Com efeito, ao assumirmos o método de Marx, consideramos que causa e consequência de um processo histórico não existem separadamente ou relacionadas apenas em caminhos de mão única. Desta forma, a crise na produção científica, que pode ser vista como uma consequência da crise econômica, produto, por exemplo, de cortes de investimento no setor, como destacam diversas matérias de jornal, é, ao mesmo tempo, uma das causas da mesma. O método com o qual Marx analisa o capitalismo permite pensar este complexo fenômeno em suas múltiplas determinações, o que leva à definição de uma Crise Orgânica do Capital. Com a conversão da ciência na principal força produtiva, as contradições inerentes à Lei Geral da Acumulação Capitalista (MARX, 1988) levam à erosão do paradigma do valor, conforme antecipou Marx nos Grundrisse, o que emperra a acumulação de capital e, consequentemente, coloca a própria relação-capital em cheque. Além disso, para entender qualquer movimento dialético e a forma como se articula uma unidade de seus contrários, deve-se dar a devida importância à escolha das categorias que nos possibilitam compreender o real significado deste processo.

O ponto de partida que nos permitirá transcender a aparência deste fenômeno é a argumentação apresentada na tese A crise orgânica do capital: o valor, a ciência e a educação de Aluisio Pampolha Bevilaqua (2015). Em seu trabalho, o autor defende que a crise do capital, momento de autonegação dialética da própria relação-capital, que por sua vez é a relação social dominante da formação econômica-social atual, generaliza-se para todas as esferas da sociedade e se expressa particularmente na produção científica mundial como uma crise de paradigmas. Em trabalho anterior, intitulado A Crise do Capital em Marx e suas implicações nos Paradigmas da Educação, o autor já mostrara como as categorias produção, ciência e educação encontram-se subsumidas à categoria capital através dos conceitos de crise, paradigma e pedagogia. Durante a crise, a ciência, cativa do capital e convertida em mais uma de suas manifestações, precisa desesperadamente ser mensurada como valor de troca, o que entra em choque com seu estatuto de conhecimento organizado e validado através de sua confrontação com a realidade material (na prática). Ele mostra como o caráter dessa crise é responsável pelo descompasso entre os objetivos postulados pela comunidade científica para seu trabalho e os resultados destes percebidos pela sociedade. Trata-se de um processo que se retroalimenta, pois a incorporação da ciência como investimento na produção acentua a erosão do paradigma do valor, logo agrava a crise econômica ao prejudicar a acumulação capitalista de trabalho vivo (BEVILAQUA, 2015, p. 9 e 356) (BEVILAQUA, 2011, p. 235).

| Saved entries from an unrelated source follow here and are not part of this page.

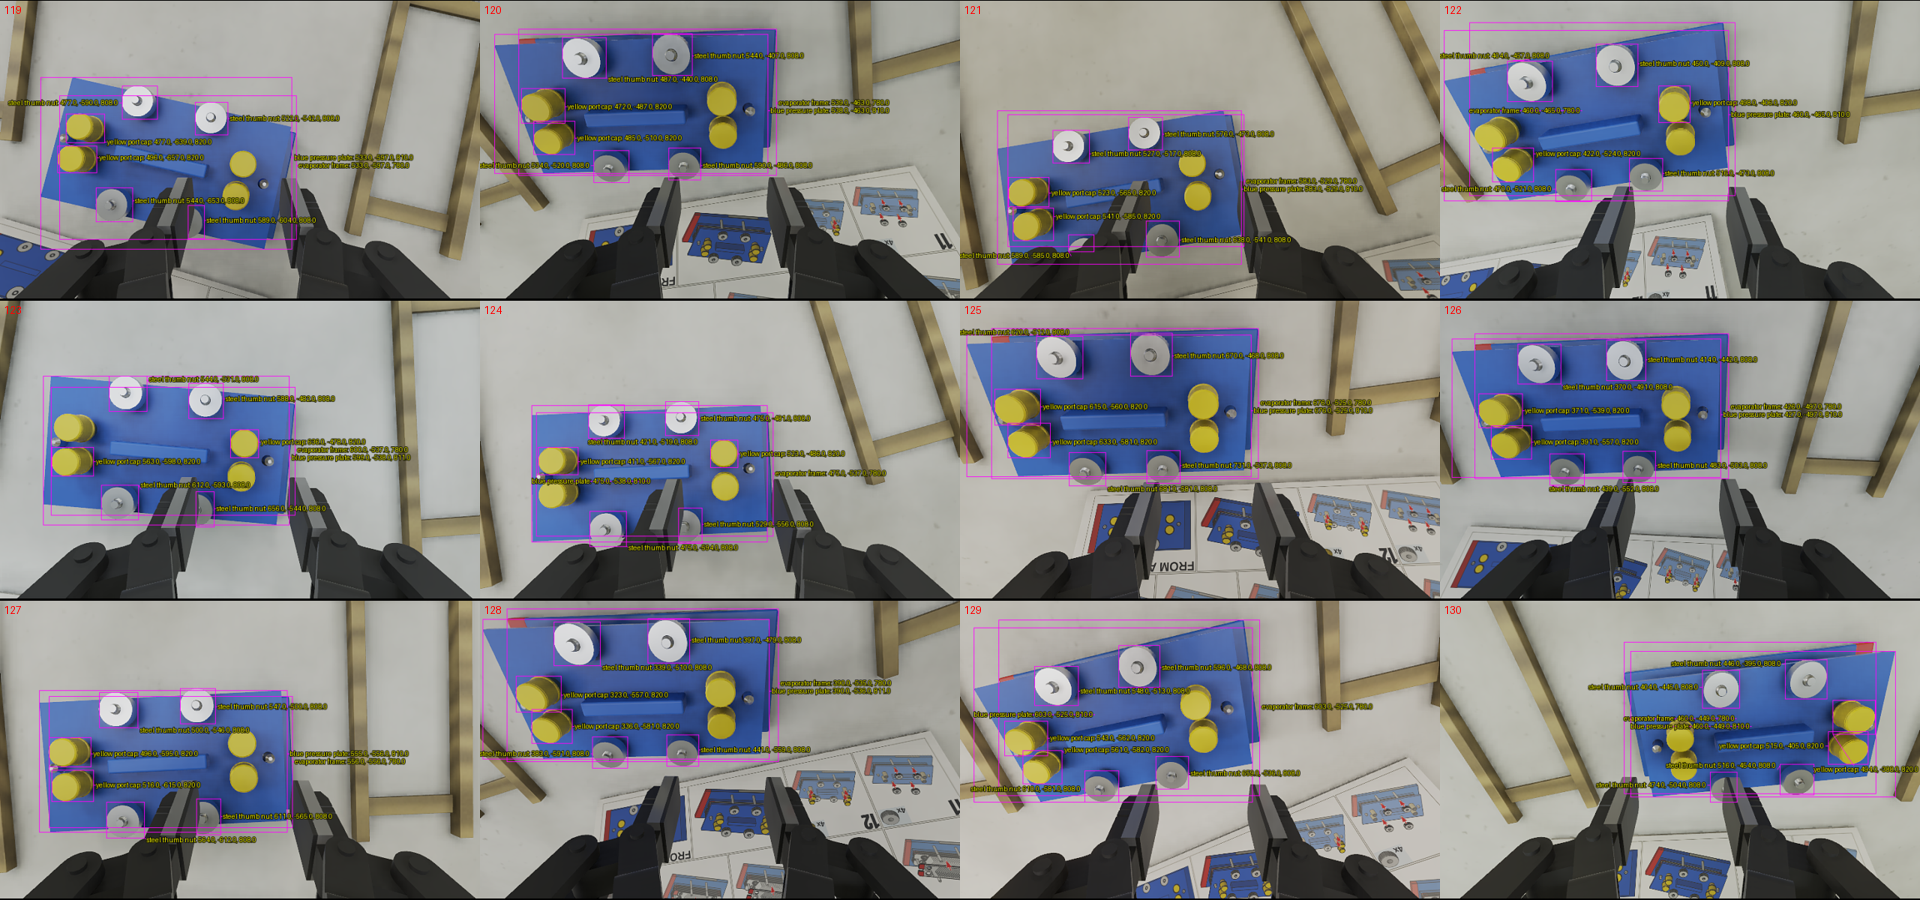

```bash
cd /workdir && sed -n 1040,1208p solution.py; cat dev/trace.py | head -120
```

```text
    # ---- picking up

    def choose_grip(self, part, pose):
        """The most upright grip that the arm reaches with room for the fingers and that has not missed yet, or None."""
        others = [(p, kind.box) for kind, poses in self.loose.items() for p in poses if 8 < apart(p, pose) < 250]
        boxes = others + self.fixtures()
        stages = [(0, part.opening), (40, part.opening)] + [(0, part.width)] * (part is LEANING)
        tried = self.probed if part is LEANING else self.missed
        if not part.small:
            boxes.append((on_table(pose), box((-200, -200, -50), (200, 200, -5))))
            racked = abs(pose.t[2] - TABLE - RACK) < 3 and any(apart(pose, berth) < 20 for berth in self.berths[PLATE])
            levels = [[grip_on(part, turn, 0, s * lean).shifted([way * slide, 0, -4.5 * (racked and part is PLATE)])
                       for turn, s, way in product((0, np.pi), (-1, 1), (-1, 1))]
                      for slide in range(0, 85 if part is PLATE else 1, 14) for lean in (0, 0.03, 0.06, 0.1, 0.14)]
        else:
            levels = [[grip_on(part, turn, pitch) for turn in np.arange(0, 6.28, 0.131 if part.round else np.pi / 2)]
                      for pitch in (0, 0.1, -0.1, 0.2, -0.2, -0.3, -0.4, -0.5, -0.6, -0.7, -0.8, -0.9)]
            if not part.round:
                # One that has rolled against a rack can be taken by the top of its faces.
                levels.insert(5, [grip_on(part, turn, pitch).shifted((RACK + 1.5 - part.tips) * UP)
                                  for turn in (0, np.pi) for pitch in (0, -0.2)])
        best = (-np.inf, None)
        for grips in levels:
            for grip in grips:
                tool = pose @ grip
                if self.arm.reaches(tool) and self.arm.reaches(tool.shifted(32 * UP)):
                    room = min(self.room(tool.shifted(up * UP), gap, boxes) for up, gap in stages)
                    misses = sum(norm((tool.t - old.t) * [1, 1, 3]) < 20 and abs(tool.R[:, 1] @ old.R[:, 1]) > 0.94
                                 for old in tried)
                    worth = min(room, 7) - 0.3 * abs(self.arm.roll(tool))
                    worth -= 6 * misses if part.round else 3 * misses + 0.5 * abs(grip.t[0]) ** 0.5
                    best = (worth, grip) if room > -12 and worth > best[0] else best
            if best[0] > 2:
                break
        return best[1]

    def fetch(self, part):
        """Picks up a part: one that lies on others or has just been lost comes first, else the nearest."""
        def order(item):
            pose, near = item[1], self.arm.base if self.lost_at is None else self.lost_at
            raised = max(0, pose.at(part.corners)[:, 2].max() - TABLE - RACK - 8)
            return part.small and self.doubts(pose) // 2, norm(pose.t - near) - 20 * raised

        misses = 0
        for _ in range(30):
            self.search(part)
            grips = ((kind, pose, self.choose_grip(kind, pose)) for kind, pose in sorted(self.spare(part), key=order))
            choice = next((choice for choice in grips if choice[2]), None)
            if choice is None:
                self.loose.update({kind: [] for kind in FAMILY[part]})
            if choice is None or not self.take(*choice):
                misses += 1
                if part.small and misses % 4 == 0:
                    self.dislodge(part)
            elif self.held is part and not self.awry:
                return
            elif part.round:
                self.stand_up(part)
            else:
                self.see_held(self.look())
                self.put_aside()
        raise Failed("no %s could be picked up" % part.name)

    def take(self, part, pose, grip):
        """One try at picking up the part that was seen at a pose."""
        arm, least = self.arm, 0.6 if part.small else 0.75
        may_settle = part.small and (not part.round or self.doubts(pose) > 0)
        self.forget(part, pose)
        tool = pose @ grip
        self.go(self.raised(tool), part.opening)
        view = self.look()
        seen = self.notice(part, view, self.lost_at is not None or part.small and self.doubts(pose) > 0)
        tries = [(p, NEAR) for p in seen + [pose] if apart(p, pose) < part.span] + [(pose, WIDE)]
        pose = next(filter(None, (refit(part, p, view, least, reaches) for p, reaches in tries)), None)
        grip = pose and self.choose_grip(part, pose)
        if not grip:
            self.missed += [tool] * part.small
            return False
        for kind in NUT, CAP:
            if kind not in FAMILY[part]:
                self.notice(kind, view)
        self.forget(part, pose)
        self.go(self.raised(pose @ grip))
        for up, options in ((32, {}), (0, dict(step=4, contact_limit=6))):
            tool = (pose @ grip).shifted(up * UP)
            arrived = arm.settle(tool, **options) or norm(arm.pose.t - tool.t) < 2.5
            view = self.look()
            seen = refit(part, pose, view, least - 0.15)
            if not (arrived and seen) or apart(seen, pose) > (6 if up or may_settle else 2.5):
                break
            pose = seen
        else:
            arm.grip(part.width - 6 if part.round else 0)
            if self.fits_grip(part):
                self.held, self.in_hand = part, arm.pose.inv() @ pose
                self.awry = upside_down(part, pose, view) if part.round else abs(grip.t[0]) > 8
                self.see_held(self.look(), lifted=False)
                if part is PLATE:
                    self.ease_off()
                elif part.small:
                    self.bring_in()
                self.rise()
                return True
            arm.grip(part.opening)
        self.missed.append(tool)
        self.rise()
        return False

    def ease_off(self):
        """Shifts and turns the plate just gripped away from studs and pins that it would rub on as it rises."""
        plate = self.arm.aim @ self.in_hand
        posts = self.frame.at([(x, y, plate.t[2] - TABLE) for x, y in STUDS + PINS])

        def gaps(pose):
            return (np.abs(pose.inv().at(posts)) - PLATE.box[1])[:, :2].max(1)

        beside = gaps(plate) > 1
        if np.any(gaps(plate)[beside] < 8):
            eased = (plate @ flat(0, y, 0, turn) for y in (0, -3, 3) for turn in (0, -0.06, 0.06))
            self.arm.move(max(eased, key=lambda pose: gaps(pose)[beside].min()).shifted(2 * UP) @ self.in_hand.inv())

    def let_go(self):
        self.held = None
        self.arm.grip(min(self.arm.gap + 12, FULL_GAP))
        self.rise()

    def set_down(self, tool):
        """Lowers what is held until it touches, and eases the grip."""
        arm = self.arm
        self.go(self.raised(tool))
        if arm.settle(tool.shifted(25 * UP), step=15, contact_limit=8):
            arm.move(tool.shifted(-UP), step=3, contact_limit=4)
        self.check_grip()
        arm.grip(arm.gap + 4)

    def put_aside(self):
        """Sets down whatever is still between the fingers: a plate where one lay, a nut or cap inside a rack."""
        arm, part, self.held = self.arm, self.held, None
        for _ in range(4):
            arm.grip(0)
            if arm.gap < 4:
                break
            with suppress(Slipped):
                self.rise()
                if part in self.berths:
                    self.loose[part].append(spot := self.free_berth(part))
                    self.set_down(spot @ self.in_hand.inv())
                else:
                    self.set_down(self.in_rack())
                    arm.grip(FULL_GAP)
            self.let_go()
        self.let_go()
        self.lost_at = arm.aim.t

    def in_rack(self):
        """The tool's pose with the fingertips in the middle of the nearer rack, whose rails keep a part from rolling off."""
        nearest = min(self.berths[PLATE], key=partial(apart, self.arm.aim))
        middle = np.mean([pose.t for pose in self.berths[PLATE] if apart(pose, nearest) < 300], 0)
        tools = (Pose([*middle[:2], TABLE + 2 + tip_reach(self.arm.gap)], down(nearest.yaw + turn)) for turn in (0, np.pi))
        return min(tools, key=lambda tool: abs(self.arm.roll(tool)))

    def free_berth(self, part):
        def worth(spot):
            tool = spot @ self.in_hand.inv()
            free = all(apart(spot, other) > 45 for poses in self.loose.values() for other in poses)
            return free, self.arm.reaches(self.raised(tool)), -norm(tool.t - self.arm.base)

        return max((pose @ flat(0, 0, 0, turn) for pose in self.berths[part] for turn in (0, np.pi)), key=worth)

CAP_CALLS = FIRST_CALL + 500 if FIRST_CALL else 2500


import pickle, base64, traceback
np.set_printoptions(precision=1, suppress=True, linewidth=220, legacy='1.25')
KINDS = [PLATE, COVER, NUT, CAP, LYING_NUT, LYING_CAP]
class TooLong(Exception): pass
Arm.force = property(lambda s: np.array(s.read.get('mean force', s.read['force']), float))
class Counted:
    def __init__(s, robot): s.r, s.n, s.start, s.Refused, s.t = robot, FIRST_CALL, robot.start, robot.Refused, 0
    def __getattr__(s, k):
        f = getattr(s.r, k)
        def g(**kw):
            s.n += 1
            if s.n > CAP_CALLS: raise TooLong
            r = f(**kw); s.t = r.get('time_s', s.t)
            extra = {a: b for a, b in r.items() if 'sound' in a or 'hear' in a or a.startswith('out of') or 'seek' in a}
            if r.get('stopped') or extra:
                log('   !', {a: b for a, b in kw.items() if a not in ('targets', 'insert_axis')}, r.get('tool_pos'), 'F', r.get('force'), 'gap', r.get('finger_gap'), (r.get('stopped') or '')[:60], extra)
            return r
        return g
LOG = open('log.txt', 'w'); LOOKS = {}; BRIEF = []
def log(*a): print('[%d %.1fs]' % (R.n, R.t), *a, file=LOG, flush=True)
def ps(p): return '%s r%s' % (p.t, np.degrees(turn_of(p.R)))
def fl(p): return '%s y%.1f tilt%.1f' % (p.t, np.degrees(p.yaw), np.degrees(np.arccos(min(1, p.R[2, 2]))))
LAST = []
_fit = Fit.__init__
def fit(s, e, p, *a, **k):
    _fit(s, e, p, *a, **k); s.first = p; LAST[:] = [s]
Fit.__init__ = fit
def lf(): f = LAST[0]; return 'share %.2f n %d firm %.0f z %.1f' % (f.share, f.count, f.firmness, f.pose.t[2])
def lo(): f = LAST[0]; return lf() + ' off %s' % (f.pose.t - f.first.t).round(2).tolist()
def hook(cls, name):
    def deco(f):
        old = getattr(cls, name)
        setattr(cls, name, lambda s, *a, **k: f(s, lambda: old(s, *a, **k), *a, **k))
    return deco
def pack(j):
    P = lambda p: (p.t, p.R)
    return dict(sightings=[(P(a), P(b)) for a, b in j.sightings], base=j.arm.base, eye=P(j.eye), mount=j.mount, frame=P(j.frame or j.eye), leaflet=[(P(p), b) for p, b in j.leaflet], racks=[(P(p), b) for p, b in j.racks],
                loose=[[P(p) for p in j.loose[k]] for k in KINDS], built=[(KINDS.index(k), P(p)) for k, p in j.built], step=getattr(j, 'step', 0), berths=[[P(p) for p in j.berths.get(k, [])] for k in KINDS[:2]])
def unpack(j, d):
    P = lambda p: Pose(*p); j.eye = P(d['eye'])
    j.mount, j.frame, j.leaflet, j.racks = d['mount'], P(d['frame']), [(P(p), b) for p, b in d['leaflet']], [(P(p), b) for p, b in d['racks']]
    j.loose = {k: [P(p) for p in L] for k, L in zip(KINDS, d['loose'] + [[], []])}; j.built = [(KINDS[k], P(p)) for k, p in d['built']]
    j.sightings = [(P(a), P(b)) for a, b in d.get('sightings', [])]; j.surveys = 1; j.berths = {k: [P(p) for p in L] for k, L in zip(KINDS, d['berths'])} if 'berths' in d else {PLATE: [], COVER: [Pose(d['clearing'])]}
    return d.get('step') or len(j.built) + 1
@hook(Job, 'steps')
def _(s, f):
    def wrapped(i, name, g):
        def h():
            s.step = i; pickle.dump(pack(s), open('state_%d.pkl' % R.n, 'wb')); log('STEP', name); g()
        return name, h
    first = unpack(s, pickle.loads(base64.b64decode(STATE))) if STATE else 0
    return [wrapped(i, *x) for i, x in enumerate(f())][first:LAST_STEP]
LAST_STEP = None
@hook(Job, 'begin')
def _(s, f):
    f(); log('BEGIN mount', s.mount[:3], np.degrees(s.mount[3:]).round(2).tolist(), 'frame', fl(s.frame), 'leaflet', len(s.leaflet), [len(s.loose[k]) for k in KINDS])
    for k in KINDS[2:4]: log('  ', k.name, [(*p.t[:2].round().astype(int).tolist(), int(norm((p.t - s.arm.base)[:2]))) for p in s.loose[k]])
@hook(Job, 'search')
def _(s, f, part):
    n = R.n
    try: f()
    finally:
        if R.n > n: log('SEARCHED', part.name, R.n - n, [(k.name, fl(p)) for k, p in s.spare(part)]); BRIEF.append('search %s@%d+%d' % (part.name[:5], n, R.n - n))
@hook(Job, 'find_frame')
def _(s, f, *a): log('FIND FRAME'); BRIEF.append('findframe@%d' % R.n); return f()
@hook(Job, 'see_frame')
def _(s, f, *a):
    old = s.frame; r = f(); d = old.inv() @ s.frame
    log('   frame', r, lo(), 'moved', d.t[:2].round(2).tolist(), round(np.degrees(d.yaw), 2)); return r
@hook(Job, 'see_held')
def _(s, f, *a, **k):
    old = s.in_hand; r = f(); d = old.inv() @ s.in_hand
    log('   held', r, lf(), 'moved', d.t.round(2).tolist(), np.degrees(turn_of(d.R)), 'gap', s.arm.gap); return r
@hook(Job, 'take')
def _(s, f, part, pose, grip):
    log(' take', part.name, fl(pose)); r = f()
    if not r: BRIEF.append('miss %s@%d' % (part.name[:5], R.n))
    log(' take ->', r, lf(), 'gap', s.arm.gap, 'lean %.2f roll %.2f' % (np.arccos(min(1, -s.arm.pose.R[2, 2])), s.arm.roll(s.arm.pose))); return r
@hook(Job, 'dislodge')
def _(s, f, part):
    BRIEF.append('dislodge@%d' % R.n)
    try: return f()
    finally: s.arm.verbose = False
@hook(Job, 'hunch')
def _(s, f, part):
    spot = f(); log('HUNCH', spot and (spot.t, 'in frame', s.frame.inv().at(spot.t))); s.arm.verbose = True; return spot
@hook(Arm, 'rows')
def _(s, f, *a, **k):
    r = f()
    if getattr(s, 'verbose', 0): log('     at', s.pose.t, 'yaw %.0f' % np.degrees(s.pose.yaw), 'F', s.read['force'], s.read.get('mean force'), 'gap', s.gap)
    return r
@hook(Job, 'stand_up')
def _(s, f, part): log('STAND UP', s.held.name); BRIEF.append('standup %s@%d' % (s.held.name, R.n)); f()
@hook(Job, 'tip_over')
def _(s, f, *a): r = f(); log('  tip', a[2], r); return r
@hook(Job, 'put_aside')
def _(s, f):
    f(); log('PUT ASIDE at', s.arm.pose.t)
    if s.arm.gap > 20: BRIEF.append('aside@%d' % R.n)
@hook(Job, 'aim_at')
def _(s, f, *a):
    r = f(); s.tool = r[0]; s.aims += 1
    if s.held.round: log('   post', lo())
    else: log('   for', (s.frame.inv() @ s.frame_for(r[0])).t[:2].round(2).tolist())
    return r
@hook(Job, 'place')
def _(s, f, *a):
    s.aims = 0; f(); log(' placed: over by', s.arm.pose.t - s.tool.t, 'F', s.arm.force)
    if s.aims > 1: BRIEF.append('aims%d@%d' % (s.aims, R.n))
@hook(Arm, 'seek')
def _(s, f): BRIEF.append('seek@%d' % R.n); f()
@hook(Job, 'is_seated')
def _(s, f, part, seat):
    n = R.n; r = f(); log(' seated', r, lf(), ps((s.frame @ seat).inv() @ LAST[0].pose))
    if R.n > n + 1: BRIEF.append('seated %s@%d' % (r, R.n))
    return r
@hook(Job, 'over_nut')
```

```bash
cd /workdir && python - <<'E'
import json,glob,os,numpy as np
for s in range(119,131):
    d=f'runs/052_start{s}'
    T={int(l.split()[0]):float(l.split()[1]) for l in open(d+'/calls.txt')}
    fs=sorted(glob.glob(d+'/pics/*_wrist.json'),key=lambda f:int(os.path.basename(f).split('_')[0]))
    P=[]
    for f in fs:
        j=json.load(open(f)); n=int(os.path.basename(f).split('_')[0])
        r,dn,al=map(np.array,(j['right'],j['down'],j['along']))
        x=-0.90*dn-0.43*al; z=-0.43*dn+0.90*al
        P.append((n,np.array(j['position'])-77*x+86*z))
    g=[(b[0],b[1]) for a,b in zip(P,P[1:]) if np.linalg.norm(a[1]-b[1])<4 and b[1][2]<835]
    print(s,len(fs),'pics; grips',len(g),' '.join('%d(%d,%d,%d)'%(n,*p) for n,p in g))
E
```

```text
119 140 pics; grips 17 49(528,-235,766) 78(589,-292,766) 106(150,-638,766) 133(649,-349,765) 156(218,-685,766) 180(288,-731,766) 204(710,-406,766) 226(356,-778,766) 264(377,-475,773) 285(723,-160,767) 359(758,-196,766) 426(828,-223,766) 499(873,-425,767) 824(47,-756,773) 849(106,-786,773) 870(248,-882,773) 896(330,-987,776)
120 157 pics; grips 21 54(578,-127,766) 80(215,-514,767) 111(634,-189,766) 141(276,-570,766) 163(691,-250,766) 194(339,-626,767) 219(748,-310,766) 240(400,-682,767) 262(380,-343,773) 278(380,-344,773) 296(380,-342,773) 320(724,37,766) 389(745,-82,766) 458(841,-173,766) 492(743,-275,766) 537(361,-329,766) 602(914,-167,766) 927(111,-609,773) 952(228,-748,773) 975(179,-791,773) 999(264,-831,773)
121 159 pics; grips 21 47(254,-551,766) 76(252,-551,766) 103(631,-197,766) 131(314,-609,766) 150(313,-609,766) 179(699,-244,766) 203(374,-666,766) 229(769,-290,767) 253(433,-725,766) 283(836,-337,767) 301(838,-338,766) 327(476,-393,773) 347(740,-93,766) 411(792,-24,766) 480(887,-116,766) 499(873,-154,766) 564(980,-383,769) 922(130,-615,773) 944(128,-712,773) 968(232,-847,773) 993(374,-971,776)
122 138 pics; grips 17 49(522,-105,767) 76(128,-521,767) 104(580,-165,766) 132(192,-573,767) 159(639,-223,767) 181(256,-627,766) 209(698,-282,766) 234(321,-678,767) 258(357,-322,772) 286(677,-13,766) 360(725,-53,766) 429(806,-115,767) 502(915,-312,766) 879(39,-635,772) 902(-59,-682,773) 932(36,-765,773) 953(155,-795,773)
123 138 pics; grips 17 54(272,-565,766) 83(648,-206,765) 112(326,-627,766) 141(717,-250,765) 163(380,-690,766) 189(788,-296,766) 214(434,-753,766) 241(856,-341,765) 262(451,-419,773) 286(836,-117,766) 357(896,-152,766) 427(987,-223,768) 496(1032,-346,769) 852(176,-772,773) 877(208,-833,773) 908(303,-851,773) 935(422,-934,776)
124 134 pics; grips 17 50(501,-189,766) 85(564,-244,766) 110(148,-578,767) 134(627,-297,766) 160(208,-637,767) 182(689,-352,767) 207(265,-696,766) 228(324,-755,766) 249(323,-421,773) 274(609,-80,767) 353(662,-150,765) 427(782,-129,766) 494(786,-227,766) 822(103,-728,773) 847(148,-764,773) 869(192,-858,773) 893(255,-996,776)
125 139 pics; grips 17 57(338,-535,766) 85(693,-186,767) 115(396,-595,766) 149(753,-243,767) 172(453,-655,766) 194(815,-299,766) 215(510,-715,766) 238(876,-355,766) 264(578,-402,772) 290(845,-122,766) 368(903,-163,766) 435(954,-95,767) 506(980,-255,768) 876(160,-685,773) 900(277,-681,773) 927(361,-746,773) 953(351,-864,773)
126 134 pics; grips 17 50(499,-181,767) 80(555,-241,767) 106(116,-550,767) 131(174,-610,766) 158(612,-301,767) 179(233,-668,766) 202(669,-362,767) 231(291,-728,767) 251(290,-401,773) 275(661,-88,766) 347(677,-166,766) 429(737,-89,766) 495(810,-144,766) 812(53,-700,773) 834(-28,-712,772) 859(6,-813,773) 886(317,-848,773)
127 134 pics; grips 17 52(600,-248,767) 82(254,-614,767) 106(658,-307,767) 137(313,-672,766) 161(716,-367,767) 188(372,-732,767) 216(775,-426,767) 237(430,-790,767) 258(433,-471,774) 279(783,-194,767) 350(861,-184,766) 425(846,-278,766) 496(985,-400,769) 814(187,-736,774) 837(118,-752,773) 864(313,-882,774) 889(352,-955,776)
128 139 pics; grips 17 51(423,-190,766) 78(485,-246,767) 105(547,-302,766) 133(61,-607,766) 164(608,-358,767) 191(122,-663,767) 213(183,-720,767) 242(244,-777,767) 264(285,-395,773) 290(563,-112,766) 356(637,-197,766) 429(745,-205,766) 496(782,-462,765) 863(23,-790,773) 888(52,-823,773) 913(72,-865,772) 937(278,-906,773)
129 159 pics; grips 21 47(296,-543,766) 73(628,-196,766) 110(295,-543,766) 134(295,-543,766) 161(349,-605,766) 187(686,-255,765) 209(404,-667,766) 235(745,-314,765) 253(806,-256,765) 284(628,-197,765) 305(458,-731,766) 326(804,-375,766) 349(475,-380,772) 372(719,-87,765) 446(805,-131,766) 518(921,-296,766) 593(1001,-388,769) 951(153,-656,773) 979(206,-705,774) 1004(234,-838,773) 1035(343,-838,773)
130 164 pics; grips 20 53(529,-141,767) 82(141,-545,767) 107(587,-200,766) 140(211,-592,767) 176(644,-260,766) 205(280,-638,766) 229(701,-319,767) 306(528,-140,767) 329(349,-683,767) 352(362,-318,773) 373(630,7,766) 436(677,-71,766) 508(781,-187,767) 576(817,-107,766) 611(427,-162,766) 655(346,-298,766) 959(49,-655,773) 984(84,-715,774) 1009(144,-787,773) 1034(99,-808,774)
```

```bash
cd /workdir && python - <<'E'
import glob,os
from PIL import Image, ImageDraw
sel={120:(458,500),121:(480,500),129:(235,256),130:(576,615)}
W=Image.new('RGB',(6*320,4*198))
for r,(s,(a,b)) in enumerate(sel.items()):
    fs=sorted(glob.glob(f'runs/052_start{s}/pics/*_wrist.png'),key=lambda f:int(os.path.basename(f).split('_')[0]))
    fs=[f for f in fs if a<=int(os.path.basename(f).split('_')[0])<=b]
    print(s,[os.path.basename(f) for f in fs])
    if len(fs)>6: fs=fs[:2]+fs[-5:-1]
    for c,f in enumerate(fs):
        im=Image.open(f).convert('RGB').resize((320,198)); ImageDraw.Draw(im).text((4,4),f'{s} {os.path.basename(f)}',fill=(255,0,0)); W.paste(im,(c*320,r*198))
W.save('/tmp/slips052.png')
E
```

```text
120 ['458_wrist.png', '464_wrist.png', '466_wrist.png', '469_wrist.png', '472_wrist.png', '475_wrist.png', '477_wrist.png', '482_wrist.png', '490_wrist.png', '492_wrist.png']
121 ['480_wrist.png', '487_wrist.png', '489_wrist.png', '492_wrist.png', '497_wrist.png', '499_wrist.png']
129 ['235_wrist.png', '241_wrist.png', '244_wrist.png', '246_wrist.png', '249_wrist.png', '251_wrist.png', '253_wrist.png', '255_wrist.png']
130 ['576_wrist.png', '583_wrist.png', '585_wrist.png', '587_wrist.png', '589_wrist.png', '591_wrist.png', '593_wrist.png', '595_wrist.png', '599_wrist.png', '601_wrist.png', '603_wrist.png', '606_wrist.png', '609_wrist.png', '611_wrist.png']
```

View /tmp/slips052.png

Da mesma forma, toma-se como base a tese de Theotonio dos Santos, também referenciada no trabalho de Bevilaqua, que demonstra o impacto da Revolução Científico-Técnica, cujo início pode ser situado após a Segunda Guerra Mundial, quando a ciência passou a ser, cada vez mais, vista como investimento. Este processo, que pode ser classificado como a terceira fase da Revolução Industrial e que deriva na crescente automação da produção, é raiz de profundas transformações, ainda em curso, que apontam para os limites históricos do modo de produção baseado na apropriação privada da riqueza social (SANTOS, 1983, p. 52 e 247;1987, p.275).